Enfraquecido pelo isolamento político, Musharraf despediu-se dos paquistaneses com um discurso de uma hora pela TV. Defendeu seu legado e afirmou que deixava o cargo por colocar o interesse do país acima de "bravatas pessoais". "[Os governistas] não percebem que, mesmo que tenham sucesso contra mim, o país sofrerá danos irreparáveis", disse, em trajes civis, o general, que concluiu sua fala com um emocionado "viva o Paquistão!".
Musharraf deixa um país menos pobre, que, sob seu governo, superou a crise de 1999 e manteve uma média de crescimento acima dos 5%. Os indicadores econômicos atuais são, porém, alarmantes. A inflação passa dos 20% ao ano, e a previsão de déficit em conta corrente beira 8% do PIB, um recorde histórico. O país enfrenta apagões energéticos, e a alta do petróleo e dos alimentos deixa entrever perspectivas sombrias.

Derrocada
Principal aliado regional dos EUA na guerra contra o terror desde o 11 de Setembro, o ditador viu seu governo ruir em 2007, com o recrudescimento do terrorismo e a crescente oposição democrática. Vitorioso no plebiscito de 2002, o governo perdeu o verniz de legalidade em setembro de 2007, quando Musharraf decretou estado de sítio, suspendeu a Constituição e cassou os juízes da Corte Suprema que contestavam a validade de sua eleição.
Musharraf deixou o Exército e, nos trajes civis exigidos pela Constituição, fez-se eleger presidente pelo Colégio Eleitoral, antes de convocar as eleições gerais deste ano. Mas a habilidade política que lhe permitiu controlar a abertura democrática sucumbiu à esmagadora derrota no pleito de fevereiro.
Mesmo o crucial apoio dos quartéis se esvaiu nos últimos meses. O general Ashfaq Pervaiz Kayani, escolhido por Musharraf para sucedê-lo à frente das Forças Armadas, não falou sobre o impeachment.
"Não há hoje condições políticas para apoiar Musharraf", disse o cientista político Rasul Bakhsh Rais, da Universidade de Administração de Lahore, por telefone à Folha. "A agenda de mudança que elegeu o governo civil é incompatível com sua permanência."
Rais afirma que a eleição do presidente dependerá das negociações na coalizão governista. "O vencedor será o processo democrático", diz o analista, que rejeita o suposto favoritismo de Zardari, e crê que um político de perfil mais conciliador seja escolhido. A indicação de alguém fora do cúpula partidária pode mitigar as disputas.

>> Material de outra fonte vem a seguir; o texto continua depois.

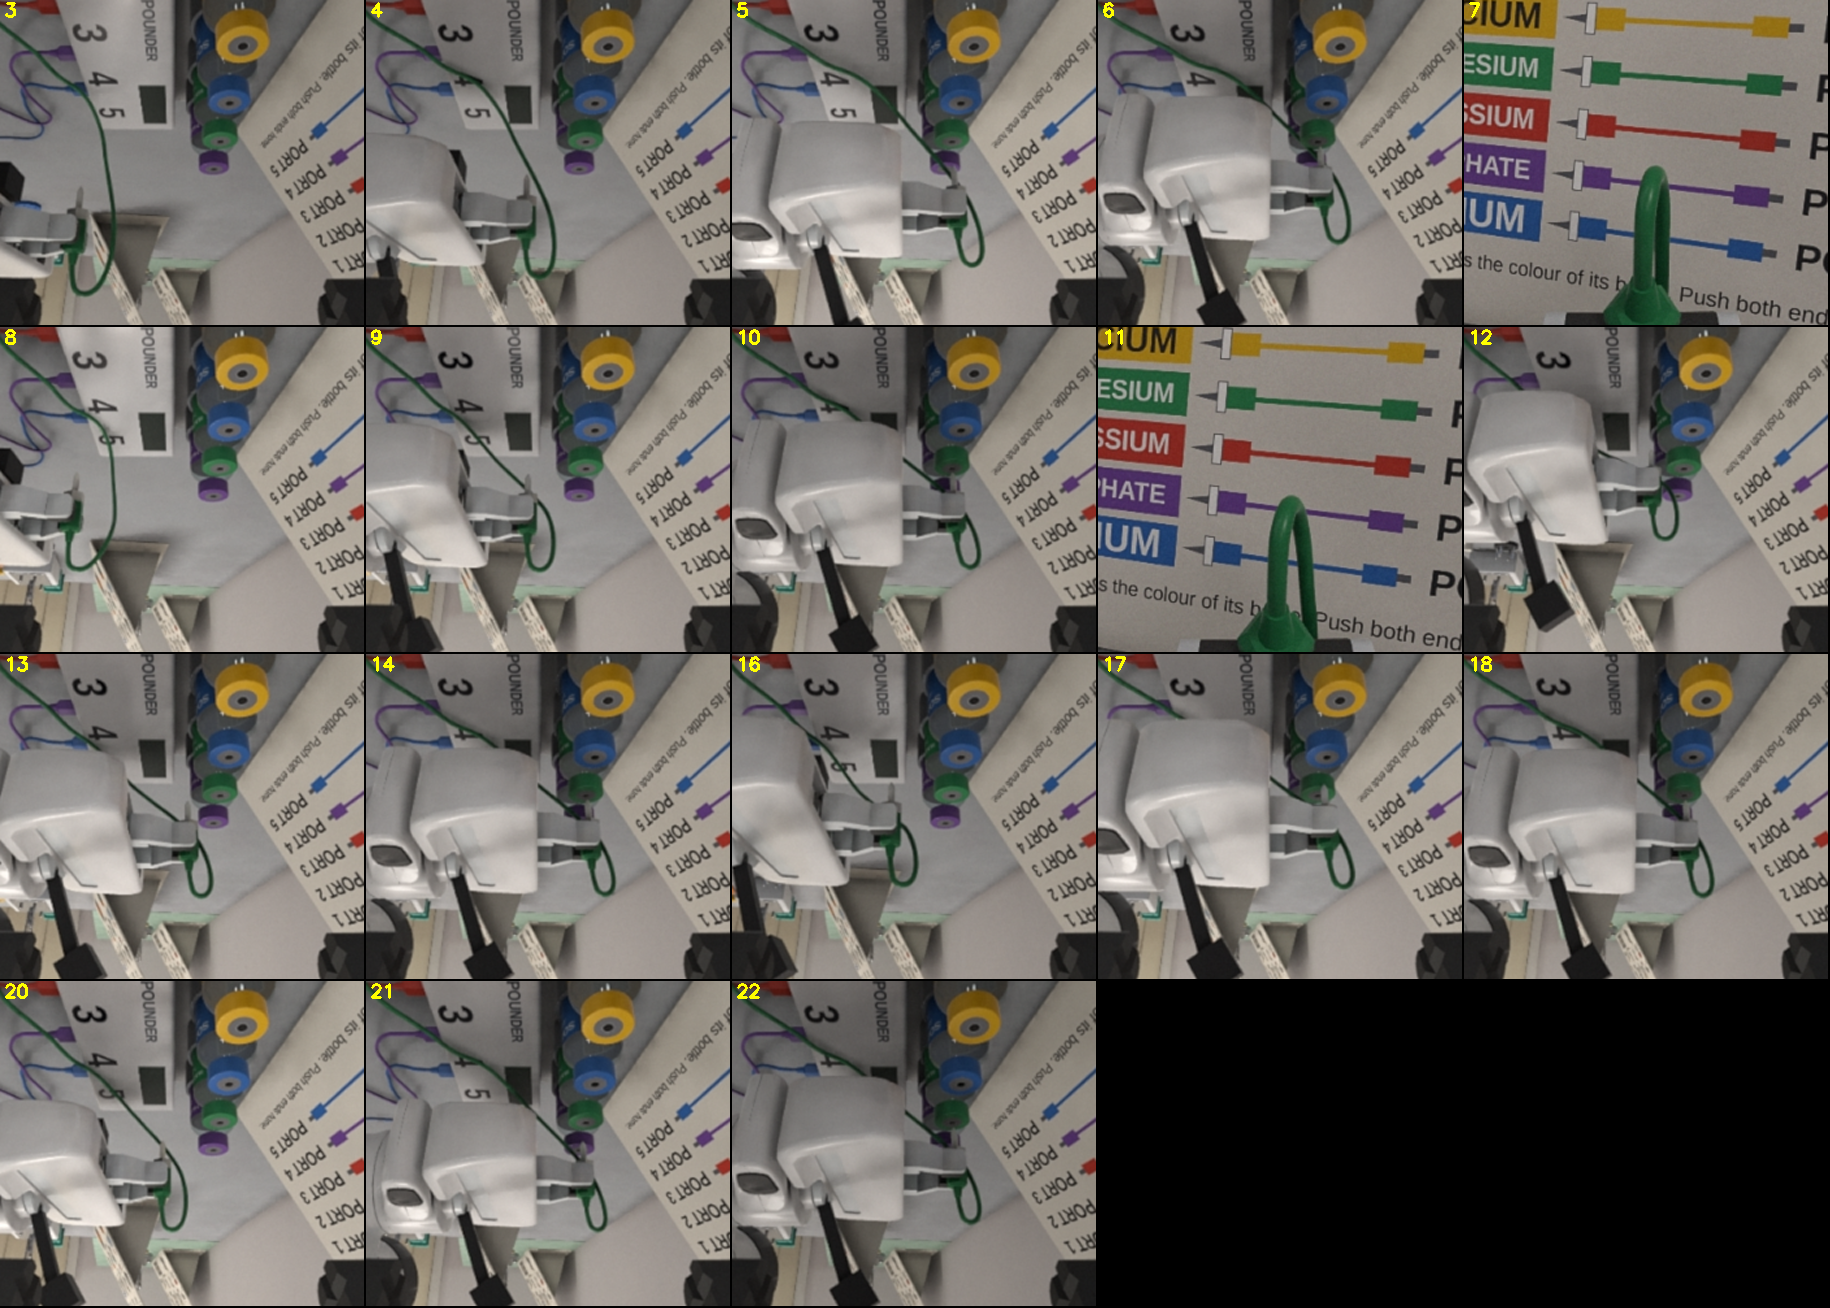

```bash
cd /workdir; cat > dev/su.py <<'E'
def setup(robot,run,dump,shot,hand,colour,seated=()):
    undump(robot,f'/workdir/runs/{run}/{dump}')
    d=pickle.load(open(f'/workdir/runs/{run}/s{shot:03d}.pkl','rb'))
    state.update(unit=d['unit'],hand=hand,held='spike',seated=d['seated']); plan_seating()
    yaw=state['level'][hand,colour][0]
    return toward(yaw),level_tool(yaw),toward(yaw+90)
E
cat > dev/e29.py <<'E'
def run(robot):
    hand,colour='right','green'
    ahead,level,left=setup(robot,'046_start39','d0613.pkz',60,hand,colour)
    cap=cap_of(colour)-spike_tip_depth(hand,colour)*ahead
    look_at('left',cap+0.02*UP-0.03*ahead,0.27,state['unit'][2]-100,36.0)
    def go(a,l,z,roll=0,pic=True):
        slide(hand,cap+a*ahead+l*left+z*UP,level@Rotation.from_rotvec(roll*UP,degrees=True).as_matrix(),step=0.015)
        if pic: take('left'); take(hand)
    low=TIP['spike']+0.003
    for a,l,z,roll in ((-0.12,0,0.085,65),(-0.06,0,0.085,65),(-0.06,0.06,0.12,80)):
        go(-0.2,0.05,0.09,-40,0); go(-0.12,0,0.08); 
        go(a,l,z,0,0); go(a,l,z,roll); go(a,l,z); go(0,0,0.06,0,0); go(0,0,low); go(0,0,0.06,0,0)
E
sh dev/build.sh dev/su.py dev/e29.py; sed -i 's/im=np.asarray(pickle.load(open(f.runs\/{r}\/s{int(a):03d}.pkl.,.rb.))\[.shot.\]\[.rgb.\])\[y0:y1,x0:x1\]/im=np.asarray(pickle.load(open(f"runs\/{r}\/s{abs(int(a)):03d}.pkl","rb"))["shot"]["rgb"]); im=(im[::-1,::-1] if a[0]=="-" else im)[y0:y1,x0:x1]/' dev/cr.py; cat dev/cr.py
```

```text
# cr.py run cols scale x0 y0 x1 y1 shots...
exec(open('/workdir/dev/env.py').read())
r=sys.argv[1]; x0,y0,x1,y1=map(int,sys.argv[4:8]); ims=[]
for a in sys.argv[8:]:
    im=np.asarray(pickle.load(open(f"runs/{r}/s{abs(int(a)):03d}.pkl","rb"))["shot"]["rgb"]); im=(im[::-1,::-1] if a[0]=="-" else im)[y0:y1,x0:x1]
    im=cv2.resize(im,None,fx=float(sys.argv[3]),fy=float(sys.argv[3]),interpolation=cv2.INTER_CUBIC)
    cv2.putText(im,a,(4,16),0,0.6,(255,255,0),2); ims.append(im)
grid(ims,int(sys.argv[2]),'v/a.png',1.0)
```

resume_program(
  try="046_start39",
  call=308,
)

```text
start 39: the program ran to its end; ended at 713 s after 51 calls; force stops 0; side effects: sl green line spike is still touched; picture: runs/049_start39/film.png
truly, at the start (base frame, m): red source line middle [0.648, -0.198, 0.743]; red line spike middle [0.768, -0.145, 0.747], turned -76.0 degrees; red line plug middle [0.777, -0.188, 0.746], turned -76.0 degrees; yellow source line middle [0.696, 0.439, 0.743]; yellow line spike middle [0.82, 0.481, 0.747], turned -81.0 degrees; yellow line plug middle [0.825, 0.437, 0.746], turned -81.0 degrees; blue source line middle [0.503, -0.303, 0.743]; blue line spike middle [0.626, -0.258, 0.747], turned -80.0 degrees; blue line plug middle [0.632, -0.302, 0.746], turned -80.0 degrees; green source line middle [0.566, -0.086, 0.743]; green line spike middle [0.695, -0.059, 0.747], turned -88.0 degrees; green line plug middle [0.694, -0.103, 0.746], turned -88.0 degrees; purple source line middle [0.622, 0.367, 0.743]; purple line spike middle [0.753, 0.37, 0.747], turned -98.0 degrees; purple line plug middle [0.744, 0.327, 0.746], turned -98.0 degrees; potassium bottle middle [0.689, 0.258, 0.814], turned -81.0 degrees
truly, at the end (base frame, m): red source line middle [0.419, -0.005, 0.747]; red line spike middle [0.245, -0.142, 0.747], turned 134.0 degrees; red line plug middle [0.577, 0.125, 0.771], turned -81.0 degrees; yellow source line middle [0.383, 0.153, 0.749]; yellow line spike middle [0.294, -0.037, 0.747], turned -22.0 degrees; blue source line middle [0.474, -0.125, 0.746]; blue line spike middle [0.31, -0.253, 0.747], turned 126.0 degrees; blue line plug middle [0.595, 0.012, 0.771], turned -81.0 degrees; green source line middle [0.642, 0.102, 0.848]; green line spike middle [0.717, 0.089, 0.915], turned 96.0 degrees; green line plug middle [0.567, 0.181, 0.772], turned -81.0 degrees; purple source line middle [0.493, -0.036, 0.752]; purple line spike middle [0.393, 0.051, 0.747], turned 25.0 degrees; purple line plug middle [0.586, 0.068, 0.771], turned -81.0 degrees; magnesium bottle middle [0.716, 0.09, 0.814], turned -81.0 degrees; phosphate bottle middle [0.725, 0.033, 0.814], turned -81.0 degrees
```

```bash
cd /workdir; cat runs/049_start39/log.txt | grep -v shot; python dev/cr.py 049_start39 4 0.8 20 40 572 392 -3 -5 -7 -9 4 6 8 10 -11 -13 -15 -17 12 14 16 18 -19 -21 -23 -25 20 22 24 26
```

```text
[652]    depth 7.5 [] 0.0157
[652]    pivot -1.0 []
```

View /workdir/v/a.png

Conhecido como "Mr. 10%", Zardari cumpriu pena de sete anos por corrupção após o segundo governo da mulher, dissolvido em 1996. Com a morte de Benazir, o filho do casal, Bilawal, 19, assumiu simbolicamente a presidência do PPP.
Enquanto o rapaz conclui os estudos em Oxford, o pai exerce o cargo. Ao desembarcar ontem em Karachi, onde participou de reunião do governo, Bilawal disse que o próximo presidente, ainda indefinido, será do PPP.